Below is what I read not me saying it


Our body produces energy from the glucose we get from the consumed carbohydrates. But when glucose is not available, the liver produces ketone bodies to provide the body with the required energy. Although ketones are always present in the body, their levels can rise during a period of prolonged fasting. This condition is called ketosis.

The most common cause of ketosis is following a low-carb diet. When one switches over from a high-glycemic diet to a low-glycemic diet, their body enters into a stage of ketosis. The body does not immediately start producing ketones, but if carbohydrates are not included in the diet for a long time, say two days or more, the body starts utilizing the energy from its fat stores. The glucose is thus preserved only for dire conditions like preventing protein and muscle breakdown.

The initial stage of ketosis is considered relatively harmless. In fact, ketosis has also been deliberately induced through a ketogenic diet to treat epilepsy. However, prolonged ketosis is harmful for the body and is highly discouraged.

Symptoms
The most common symptoms of ketosis include:
Note: Ketosis and its symptoms are often confused with diabetic ketoacidosis. However, diabetic ketoacidosis is a life-threatening condition, where a severe deficiency of insulin, leads to a toxic buildup of blood glucose, accompanied by excessive breakdown of fat and muscle tissues. However, such alarming levels of ketone bodies are not usually seen in healthy individuals.
Fatigue
Dizziness
Headache
Excessive thirst
Nausea accompanied by abdominal pain
Problems with sleeping
Bad breath
Cold hands and feet
Metallic, sweet, or fruity taste in the mouth
Strong smelling urine
Loss of appetite
Temporary sense of euphoria
Diagnosis
A confirmatory urine test can be done to see whether the body is in a state of ketosis. One can purchase ketosis strips that are easily available in the market. The strip changes color if ketone bodies are present in the urine.

Side Effects
A prolonged state of ketosis can cause major health problems like:
Calcium deficiency
Osteoporosis
Gout
Kidney stones
Liver damage
Controversy Surrounding Ketosis and its Symptoms
Most people claim that going into ketosis and exhibiting its symptoms is no reason for alarm, and simply denotes a different and specific phase of metabolism that the body is going through. This is the main reason that people still strongly advocate going in for low-carb diets, and even go to the extent of claiming that certain organs function better during the state of ketosis. However, research says that ketone bodies are acidic compounds, and their accumulation in the blood could lead to toxicity. It is an aggravation of symptoms that lead to the potentially life-threatening condition called ketoacidosis.

Doing Away With Ketosis
The easiest way of reversing ketosis is by including carbohydrates in the diet. One has to make sure that they do not start consuming carbohydrates suddenly, but increase the intake gradually, after consulting a health professional. Eating smaller and frequent meals help mitigate the symptoms to a large extent. Another important thing is to keep the body hydrated to help dilute the urine and, in turn, flush out the ketone bodies.

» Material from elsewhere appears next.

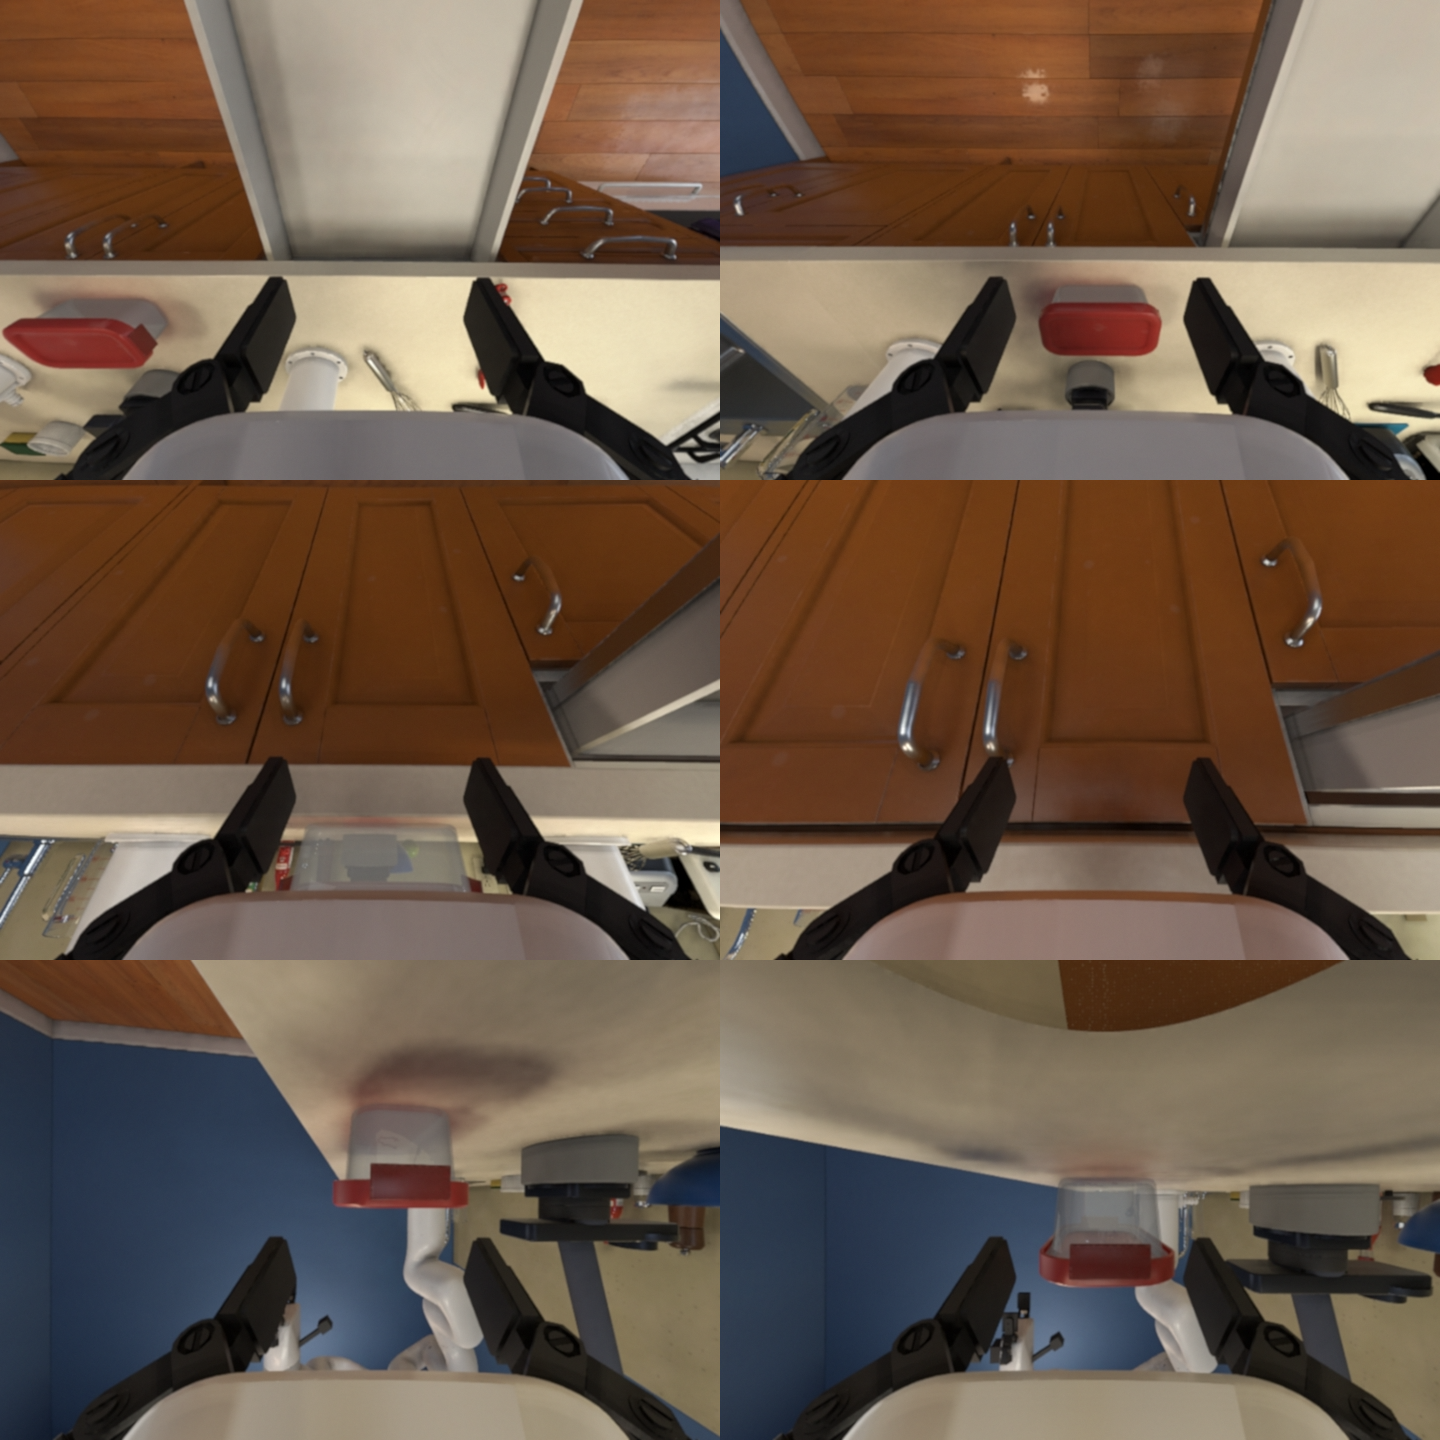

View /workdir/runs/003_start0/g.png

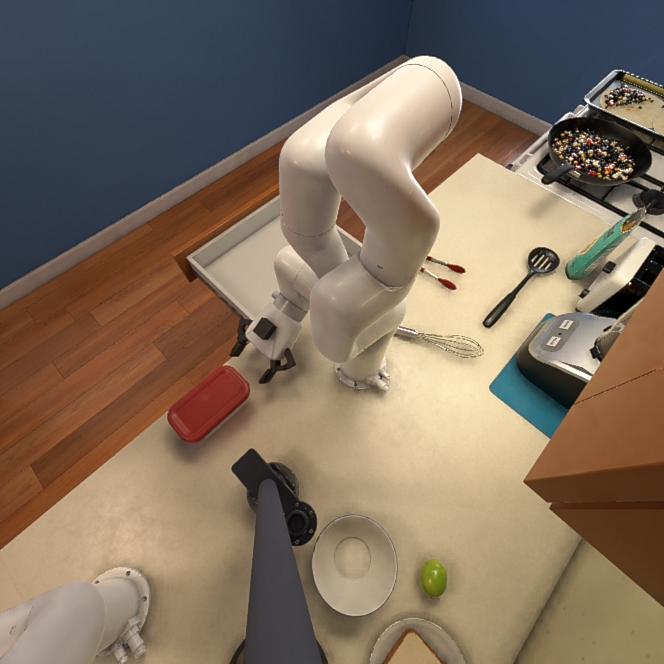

To avoid conditions like ketosis and other medical complications, it is always advisable that you consult a health professional before making any extreme changes in your diet. He/she would best know what is suitable for you and guide you accordingly.
 
It could just be me, but that sounds like an advert from a bread company. But then I've seen a lot of conflicting information on the internet about lots of things. There was massive slush campaign on soya when it first came out because the meat production industry feared soya products taking over and putting them out of business.

From my personal experience: I went through Ketosis. The only feeling I had was tiredness while it was happening for a couple of days, then I felt amazing. I managed to avoid getting insulin tablets because my blood sugar and weight loss in two weeks was such a big change, and the only thing I can credit that to is a low carb diet and going through ketosis. Ketosis saved me from a life of medication and made me feel great. I'm an advocate of it.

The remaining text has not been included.